Markov Processes International (MPI), an independent FinTech provider of software and services for analysing investment performance and risk, has released eight-year performance data for its MPI Eurekahedge 50 Tracker Index which it says indicates that its basket of liquid, retail exchange-traded funds can deliver the performance of a diversified portfolio of institutional-quality hedge funds.

In 2014, MPI partnered with Eurekahedge to create an index of elite hedge funds that represented the diversified portfolio typical of large institutional investors. MPI created screening criteria to deliver a portfolio of the 50 largest hedge funds, allocated among five major strategies and reconstituted on an annual basis. The result was the Eurekahedge 50 Index (EHFI400), a concentrated, institutional-quality benchmark launched in November 2014. 

The index was designed to represent the typical diversified portfolio an institutional investment team might select. But it also sought to overcome problems that plague other hedge fund benchmarks and indices, such as strategy bias and misclassification of strategies. Along with the Eurekahedge 50, MPI also launched an investible tracker, the MPI Eurekahedge 50 Tracker Index (EHFI401).

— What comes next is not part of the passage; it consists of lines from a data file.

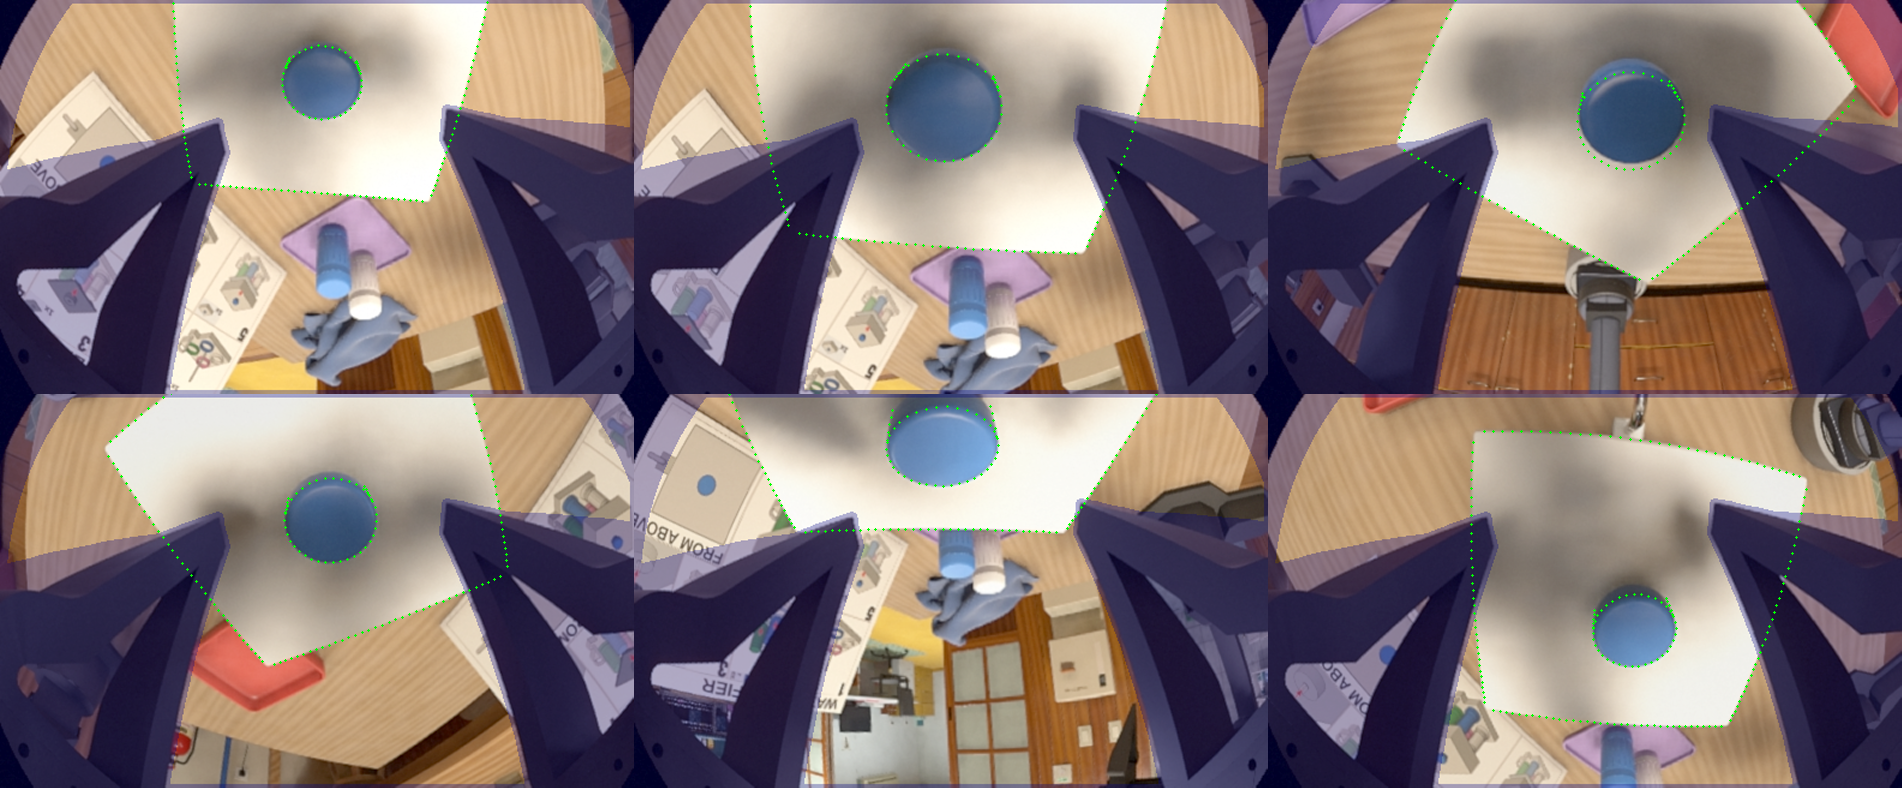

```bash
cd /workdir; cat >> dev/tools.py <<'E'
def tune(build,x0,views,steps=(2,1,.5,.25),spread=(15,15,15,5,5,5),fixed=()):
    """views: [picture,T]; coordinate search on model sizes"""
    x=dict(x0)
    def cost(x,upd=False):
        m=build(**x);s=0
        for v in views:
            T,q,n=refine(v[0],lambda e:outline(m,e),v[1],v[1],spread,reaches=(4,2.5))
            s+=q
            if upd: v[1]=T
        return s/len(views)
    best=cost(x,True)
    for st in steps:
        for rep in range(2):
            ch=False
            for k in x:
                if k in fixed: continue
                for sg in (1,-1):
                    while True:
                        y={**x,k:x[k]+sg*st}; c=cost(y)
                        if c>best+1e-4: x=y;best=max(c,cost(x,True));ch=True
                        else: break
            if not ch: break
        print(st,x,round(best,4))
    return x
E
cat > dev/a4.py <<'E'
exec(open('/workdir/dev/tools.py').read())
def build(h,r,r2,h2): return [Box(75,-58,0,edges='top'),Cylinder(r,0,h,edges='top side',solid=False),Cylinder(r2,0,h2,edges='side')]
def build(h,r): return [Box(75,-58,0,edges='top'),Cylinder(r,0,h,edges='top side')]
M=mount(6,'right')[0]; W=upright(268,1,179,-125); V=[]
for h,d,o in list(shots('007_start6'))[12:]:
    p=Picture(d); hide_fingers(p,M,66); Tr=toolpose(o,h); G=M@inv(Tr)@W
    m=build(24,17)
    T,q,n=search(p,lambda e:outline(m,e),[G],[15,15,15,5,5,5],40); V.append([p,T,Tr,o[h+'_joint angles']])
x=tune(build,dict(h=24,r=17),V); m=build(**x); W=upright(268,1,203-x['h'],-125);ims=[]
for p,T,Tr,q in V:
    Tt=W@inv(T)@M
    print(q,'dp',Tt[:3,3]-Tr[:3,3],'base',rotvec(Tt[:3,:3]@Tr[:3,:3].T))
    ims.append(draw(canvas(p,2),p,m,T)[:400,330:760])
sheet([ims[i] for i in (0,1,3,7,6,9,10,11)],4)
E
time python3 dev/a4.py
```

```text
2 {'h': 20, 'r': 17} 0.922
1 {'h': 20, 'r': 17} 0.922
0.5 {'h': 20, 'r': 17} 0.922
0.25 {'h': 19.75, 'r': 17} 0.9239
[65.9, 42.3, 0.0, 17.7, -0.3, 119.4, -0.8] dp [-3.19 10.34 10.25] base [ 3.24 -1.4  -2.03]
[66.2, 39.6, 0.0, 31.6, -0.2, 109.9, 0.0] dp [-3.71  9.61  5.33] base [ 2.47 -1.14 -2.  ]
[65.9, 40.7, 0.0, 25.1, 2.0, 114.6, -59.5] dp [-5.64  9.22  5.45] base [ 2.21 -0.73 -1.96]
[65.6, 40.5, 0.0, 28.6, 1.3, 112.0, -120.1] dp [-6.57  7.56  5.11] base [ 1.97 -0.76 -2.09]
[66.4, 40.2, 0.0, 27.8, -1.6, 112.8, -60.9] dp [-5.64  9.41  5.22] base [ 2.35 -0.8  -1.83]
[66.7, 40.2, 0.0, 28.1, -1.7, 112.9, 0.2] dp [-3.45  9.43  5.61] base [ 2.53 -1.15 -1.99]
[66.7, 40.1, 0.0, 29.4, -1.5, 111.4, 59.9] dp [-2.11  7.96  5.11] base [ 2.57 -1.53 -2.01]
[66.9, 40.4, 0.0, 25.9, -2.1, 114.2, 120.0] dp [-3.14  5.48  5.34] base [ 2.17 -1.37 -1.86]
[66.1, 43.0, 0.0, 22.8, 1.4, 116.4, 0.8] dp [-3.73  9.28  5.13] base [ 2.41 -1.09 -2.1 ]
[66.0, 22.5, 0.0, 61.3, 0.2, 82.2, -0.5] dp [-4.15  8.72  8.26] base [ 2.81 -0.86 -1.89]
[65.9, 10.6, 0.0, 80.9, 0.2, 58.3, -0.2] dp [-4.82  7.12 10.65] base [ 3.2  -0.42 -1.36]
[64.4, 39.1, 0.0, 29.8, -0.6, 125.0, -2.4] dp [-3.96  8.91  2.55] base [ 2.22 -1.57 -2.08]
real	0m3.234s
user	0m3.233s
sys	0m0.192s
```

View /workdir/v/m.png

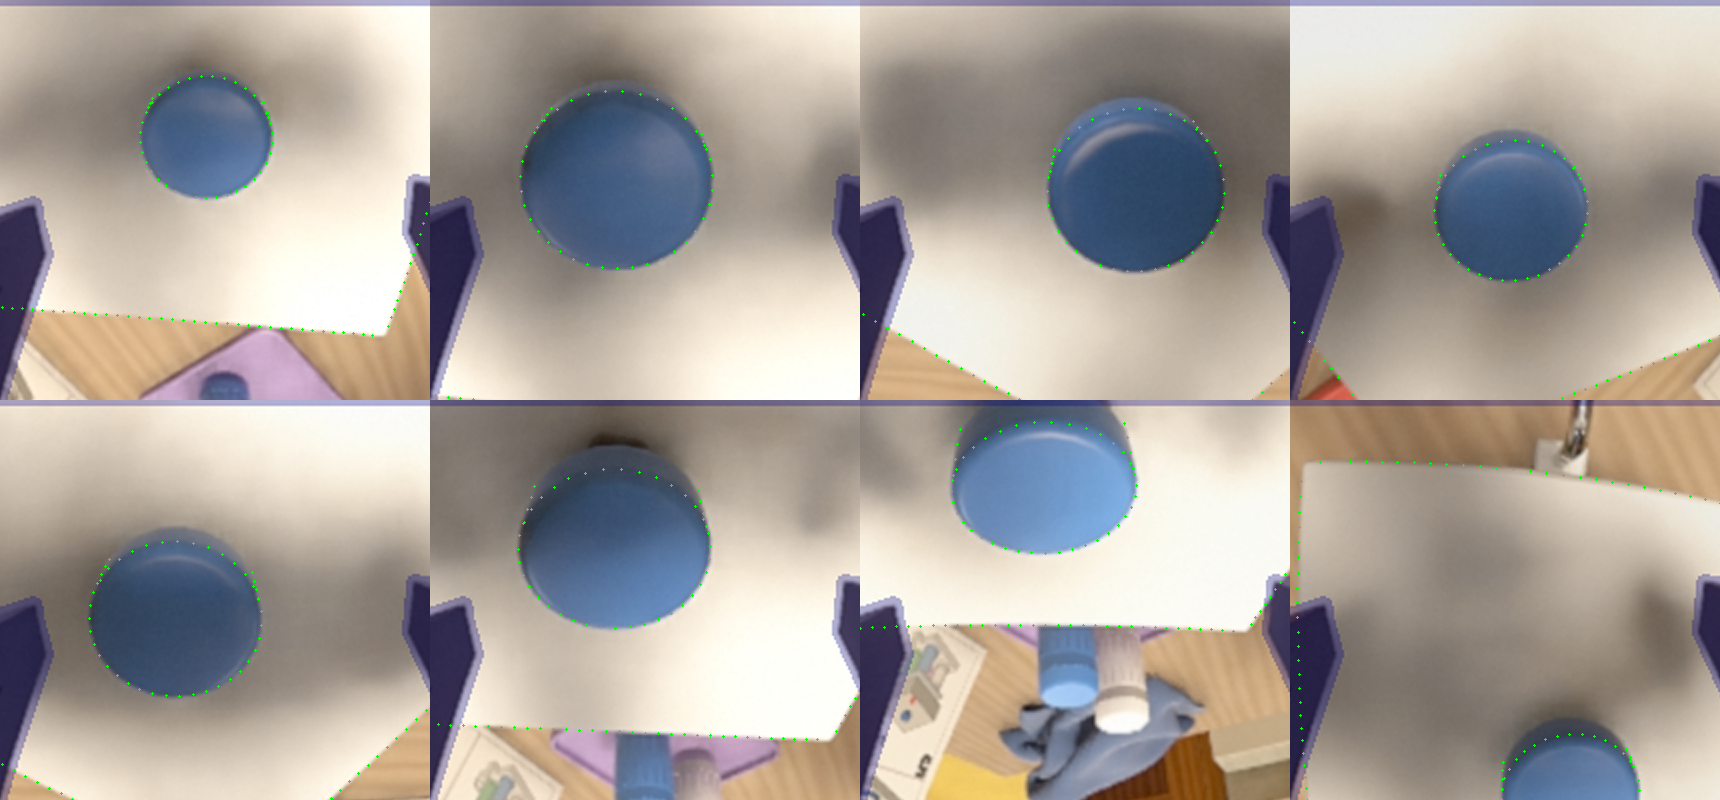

The tracker comprises anywhere between 25 to 30 liquid ETFs and is priced daily and updated monthly.

Since inception on 1 November, 2014, the MPI EH50 Tracker has performed in line with the Eurekahedge 50 Index, with a low tracking error of 2.5%, similar volatility of 5% and consistent outperformance by 1.5% per year. Year-to-date through October 2022, the MPI Eurekahedge 50 Tracker investable index tracker is down -1.8%, compared with a -2.5% return for the hedge fund index.

Michael Markov, co-founder and Chief Executive Officer of MPI, said: “We are excited about these results for two reasons. For one thing, we believe we have achieved a solid benchmark off which hedge fund and investors’ in hedge funds performance should be judged. Second, there are profound implications for investors, since we have shown that transparent, liquid ETFs can indeed be a proxy for opaque hedge funds.”